El grado del culto no depende solamente de su psicograma narcisista, ni de lo que los sucumbidos por el culto hacen para alimentarlo, ni de su maquinaria propagandística, sino también de la predisposición del pueblo de Bolivia de tragarse ese sapo llamado culto. ¡Aquí se ve la importancia del “no” de Oruro! Una mayoría de la población de la ciudad de Oruro se para y al decir no al rebautizo del aeropuerto le dice también ¡no! a este culto. Por ello, acusar al pueblo orureño de estar estancado en “el charco de la esterilidad”, como un miembro proactivo de la secta evo-narcicista explica, es hipócrita, es ignorar y pisotear la historia y las tradiciones de la ciudad de Oruro. También reducir este problema solo a la geografía política de Oruro es cínico. ¡Por favor! Esta perogrullada es conocida. ¡Existe un interés supremo de poder en las esferas palaciegas de alimentar y propagar el culto Evo Morales! En esta dinámica que ridiculiza a toda seriedad política, en la que Evo tiene poder sobre los seminales machos, no sería de extrañar que algún día registremos una información que Evo tiene inclusive poderes de curación. El repertorio de abstrusidades en la galería de los cultos políticos ya conocidos a nivel mundial es enorme.

Fundamental es que la creación de cultos personales y políticos son como una medida del futuro desarrollo del sistema político en Bolivia. Y es esa balanza la que dictaminará cómo medir el quilate de la libertad de expresión y de la libertad política. Por lo tanto, la población y las instituciones de Oruro que le dicen no al culto Evo merecen un reconocimiento por su valor cívico, por defender instintiva y conscientemente el derecho de ese pueblo de rechazar un culto que ese pueblo no quiere.

En Oruro se decidirá si los bolivianos serán miembros de la secta de culto personal. Aquí surge una pregunta clave: ¿La mayoría del pueblo boliviano está realmente dispuesto a aceptar la personalización total del poder y en su consecuencia funcionar como “rebaño” del jefazo? Sinceramente, ¡no lo quiero creer! Recordemos, la elite del masismo es incansable en la creación de las condiciones primordiales para que el pueblo en el futuro se dirija donde “el jefazo”. La cualidad: Gobernar escuchando al pueblo será: Vivir escuchando al jefazo!

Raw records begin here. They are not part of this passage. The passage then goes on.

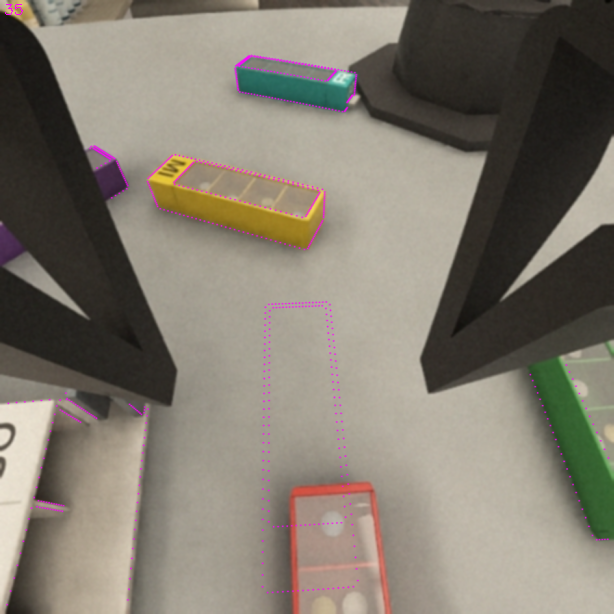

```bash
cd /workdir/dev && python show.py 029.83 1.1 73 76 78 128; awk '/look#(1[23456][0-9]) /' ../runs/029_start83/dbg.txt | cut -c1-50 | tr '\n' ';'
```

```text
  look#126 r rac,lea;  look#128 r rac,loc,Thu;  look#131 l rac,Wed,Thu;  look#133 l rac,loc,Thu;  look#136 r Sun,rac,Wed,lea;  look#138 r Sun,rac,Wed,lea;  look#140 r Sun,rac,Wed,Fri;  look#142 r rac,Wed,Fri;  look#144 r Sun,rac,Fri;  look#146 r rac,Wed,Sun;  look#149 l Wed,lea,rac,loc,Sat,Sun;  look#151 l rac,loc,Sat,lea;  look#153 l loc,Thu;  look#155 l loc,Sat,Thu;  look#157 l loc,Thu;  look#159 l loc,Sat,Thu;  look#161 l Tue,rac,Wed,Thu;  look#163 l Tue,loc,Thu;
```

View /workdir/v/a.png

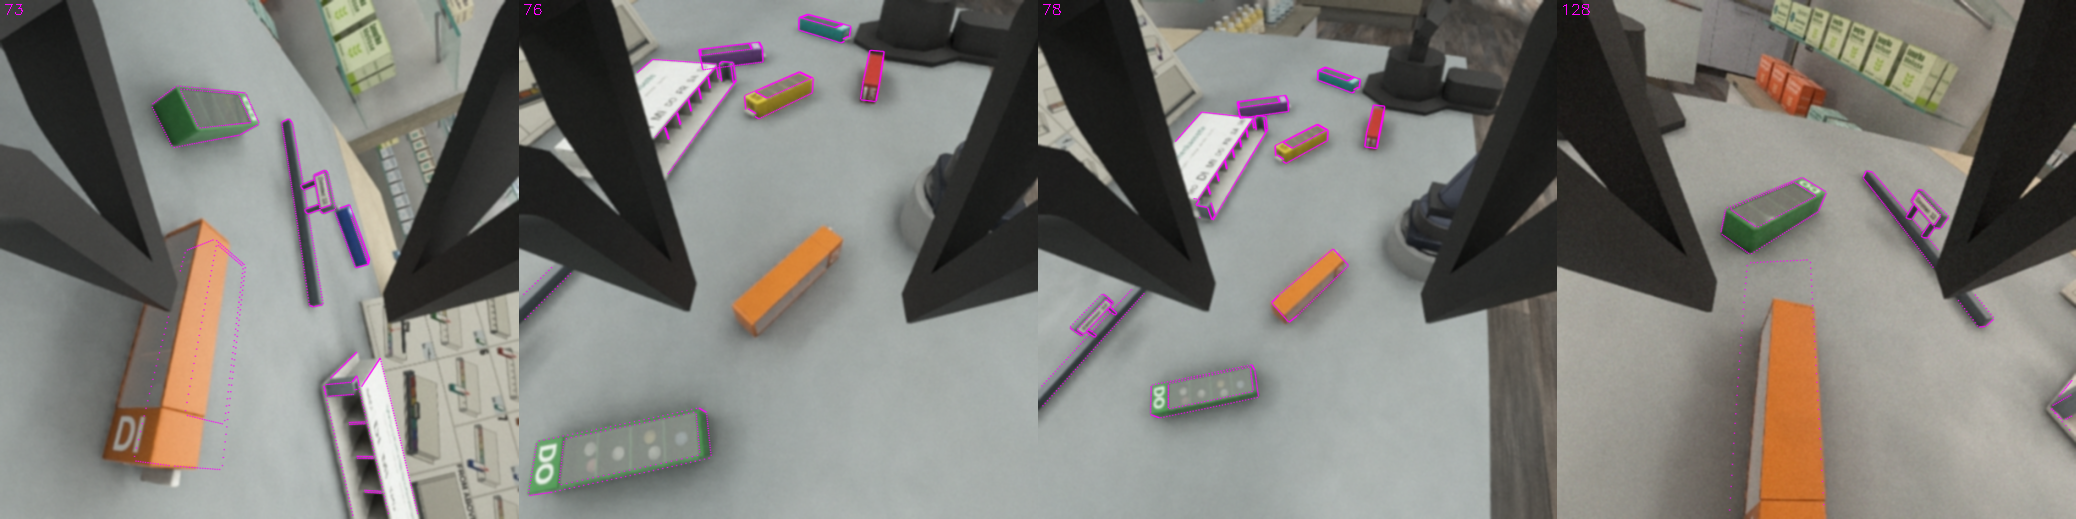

A modo de ilustración es interesante leer lo que Marx le escribió al político funcionario alemán Wilhelm Blos: “… en aversión contra todo culto de la personal, durante el tiempo de la Internacional, nunca deje invadir, a las numerosas maniobras de reconocimiento, con la que diferentes países me molestaron, al área de la publicidad y nunca respondí a ellas, a excepción de aquí y allá con reprimenda. La primera entrada de Engels y yo en la secreta Sociedad Comunista pasó sólo bajo la condición de que se retire todo de los estatutos, que es propicio a la superstición de autoridad”.

Sugiero que urgentemente se prohíba por ley, la monumentalizacion de políticos y demás personajes históricos en vida, y que esto sea solo posible, cuando por lo menos pasen cinco años después de su fallecimiento. Es una práctica verdaderamente correcta y envidiable de muchas democracias.

* Doctor en Economía de la U Libre de Berlín y actual asesor en el Banco Central del Vietnam.